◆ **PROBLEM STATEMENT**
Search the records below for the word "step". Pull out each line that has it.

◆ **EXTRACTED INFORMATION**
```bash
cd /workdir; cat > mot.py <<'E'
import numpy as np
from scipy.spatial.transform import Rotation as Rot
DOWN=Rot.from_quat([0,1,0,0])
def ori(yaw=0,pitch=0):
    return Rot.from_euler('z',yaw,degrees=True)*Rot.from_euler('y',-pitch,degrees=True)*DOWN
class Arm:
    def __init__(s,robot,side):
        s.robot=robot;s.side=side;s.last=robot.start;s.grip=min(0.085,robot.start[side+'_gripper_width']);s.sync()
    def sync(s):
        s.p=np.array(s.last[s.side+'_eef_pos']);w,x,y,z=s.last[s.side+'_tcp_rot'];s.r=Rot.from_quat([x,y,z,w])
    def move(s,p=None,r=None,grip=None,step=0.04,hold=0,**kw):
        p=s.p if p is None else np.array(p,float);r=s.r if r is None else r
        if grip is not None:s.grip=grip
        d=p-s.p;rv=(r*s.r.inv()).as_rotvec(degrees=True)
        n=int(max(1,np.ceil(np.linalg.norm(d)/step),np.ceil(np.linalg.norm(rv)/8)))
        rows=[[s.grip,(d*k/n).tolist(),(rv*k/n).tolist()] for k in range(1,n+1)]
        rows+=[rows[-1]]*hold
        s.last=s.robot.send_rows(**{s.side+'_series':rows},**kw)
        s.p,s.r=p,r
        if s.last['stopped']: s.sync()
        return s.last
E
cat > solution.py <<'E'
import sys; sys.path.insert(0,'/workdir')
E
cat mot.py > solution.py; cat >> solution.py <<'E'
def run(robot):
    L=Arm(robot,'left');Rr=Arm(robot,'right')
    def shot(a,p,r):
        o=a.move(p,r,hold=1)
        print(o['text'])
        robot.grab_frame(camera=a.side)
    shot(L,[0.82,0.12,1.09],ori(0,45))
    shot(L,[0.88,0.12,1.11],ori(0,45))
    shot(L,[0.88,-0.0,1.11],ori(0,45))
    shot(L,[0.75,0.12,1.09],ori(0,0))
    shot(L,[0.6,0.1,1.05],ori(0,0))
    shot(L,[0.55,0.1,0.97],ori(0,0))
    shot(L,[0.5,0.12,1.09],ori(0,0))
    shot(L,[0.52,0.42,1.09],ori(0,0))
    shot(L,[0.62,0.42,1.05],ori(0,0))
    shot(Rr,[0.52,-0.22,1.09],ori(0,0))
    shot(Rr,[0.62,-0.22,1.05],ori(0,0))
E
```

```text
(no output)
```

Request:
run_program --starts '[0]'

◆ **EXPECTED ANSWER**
    def move(s,p=None,r=None,grip=None,step=0.04,hold=0,**kw):
        n=int(max(1,np.ceil(np.linalg.norm(d)/step),np.ceil(np.linalg.norm(rv)/8)))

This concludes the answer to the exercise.